The directory, authentication, and privileged access services that other systems rely on to determine who or what is allowed to act. In ransomware events, this layer is often the real target because compromising it can block both business operations and recovery.
Expanded Definition
Identity infrastructure is the control plane that issues, stores, validates, and revokes the identities and access signals used by applications, workloads, and agents. It usually includes directories, authentication services, privileged access controls, secret management, federation, and the policy logic that decides whether a request should succeed. In NHI environments, the term is broader than classic IAM because it must also govern machine identities, service accounts, API keys, certificates, and autonomous agents. Definitions vary across vendors on whether federation brokers, secrets managers, and PAM platforms are part of the core layer or adjacent services, but the operational meaning is consistent: if this layer is degraded, everything above it becomes harder to trust. That is why NHI Management Group treats identity infrastructure as a resilience issue as much as an access issue, aligned with the control intent of NIST Cybersecurity Framework 2.0 and the governance themes discussed in Ultimate Guide to NHIs. The most common misapplication is treating identity infrastructure as a set of admin tools instead of critical infrastructure, which occurs when teams separate it from incident response, resilience planning, and privileged access review.
Examples and Use Cases
Implementing identity infrastructure rigorously often introduces more policy overhead and tighter change control, requiring organisations to weigh operational speed against the risk of uncontrolled privilege.
- Central directory services that authenticate service accounts, enforce group membership, and feed downstream authorisation decisions for workloads.
- Privileged access management that brokers temporary elevation for operators and automation, reducing standing access to sensitive infrastructure.
- Secrets and certificate lifecycle controls that rotate API keys, revoke compromised tokens, and prevent long-lived credentials from persisting in code or CI/CD pipelines, a pattern frequently seen in the JetBrains GitHub plugin token exposure analysis.
- Federated identity between cloud control planes and internal platforms, where trust boundaries are defined by policy rather than by network location alone, consistent with the identity-first posture described in NIST Cybersecurity Framework 2.0.

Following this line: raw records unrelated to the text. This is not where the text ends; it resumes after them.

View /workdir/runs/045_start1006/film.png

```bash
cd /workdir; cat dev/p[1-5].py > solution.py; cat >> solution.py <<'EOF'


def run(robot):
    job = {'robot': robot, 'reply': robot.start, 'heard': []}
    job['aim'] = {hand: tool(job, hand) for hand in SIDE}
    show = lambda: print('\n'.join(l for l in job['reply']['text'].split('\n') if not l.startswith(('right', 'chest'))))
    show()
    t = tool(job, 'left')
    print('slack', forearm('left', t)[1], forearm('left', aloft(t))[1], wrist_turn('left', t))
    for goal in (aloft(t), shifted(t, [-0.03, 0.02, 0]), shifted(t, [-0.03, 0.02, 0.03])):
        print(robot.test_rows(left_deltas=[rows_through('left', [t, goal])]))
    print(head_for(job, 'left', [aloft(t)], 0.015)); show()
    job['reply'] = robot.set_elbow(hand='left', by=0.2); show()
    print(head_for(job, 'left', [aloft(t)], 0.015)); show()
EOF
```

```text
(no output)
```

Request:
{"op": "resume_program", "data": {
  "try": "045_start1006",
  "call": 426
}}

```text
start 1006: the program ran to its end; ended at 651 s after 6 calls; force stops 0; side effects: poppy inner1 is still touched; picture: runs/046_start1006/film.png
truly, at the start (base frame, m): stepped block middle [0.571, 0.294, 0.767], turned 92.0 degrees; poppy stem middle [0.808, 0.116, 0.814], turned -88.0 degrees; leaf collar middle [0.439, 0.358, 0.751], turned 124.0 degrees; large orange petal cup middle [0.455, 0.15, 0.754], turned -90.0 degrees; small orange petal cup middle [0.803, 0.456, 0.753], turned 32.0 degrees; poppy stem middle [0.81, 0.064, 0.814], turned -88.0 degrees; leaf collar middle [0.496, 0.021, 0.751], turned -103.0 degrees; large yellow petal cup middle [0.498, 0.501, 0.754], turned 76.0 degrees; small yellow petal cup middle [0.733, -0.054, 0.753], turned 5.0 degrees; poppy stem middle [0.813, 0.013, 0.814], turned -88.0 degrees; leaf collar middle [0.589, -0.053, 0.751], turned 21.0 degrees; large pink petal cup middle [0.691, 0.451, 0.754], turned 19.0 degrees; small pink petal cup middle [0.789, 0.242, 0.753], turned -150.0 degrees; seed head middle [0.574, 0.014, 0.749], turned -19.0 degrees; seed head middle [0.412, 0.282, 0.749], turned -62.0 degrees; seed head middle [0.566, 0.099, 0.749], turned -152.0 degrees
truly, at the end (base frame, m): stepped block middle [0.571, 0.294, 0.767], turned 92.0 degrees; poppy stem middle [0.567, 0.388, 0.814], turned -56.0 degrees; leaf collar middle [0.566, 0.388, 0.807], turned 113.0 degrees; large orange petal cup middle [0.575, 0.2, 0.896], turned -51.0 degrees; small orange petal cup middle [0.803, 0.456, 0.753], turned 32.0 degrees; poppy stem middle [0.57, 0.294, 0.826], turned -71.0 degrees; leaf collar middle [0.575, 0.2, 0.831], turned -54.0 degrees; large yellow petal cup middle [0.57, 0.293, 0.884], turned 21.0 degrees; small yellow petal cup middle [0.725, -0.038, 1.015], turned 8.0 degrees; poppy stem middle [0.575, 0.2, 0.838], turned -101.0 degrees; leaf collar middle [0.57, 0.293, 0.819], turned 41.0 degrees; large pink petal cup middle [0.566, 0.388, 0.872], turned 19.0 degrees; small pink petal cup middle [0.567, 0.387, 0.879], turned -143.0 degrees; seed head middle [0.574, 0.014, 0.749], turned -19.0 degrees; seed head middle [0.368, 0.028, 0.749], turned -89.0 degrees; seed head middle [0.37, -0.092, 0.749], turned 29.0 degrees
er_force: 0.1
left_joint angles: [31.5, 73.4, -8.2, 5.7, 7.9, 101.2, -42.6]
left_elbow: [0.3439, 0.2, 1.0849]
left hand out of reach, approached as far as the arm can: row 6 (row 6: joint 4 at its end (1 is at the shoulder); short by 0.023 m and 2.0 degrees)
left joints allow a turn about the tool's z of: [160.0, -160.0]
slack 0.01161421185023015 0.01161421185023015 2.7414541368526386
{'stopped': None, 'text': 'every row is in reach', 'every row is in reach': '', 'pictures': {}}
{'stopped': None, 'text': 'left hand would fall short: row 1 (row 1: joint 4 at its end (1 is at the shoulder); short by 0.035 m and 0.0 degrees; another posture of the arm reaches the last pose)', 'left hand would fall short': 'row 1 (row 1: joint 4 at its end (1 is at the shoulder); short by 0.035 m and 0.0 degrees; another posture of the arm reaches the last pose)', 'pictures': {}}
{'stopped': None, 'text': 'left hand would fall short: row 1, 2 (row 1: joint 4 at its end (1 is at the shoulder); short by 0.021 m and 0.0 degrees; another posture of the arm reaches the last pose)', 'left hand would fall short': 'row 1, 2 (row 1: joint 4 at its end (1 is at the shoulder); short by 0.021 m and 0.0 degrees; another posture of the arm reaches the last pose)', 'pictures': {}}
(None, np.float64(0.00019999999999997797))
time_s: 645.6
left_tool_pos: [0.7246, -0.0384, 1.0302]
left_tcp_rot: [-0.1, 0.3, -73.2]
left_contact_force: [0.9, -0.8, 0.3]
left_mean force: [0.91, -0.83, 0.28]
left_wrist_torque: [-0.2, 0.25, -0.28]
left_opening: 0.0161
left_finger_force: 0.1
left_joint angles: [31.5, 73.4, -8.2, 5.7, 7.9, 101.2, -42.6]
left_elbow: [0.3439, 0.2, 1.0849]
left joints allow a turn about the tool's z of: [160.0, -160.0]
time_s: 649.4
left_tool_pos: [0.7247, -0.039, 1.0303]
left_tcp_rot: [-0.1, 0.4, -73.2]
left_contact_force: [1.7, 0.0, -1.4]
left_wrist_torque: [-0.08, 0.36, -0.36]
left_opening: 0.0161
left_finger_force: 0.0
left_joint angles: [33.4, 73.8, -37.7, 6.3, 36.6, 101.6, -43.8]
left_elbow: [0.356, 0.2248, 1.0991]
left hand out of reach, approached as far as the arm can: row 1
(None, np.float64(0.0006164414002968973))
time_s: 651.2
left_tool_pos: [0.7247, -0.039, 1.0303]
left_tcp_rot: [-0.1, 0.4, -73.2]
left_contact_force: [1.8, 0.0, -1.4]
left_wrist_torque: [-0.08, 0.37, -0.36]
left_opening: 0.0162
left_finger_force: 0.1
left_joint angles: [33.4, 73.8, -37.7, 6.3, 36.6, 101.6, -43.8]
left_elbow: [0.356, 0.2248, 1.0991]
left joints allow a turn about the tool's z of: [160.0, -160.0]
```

- Agent governance for autonomous systems that must obtain just enough access to call tools, read context, and execute actions without inheriting broad human administrator rights, as outlined in The 2026 Infrastructure Identity Survey.
Why It Matters in NHI Security
Identity infrastructure is often the first layer adversaries target because compromising it can turn a single foothold into persistent access across clouds, pipelines, and recovery systems. NHI Management Group research shows that 97% of NHIs carry excessive privileges and 80% of identity breaches involved compromised non-human identities such as service accounts and API keys, underscoring how quickly weak control at this layer becomes enterprise-wide exposure. The same research also shows 96% of organisations store secrets outside of secrets managers in vulnerable locations, which means identity infrastructure failures are frequently accompanied by secret sprawl, poor rotation, and weak offboarding. These risks are not theoretical; they are amplified when agentic AI systems inherit broad access, especially in environments where static credentials still dominate, as highlighted in Top 10 NHI Issues and the broader guidance in Ultimate Guide to NHIs. Organisations typically encounter the operational cost of identity infrastructure only after ransomware, token theft, or a failed recovery event, at which point the layer becomes operationally unavoidable to address.
Standards & Framework Alignment
This section maps relevant standards and security frameworks to the operational risks and controls described in this guidance.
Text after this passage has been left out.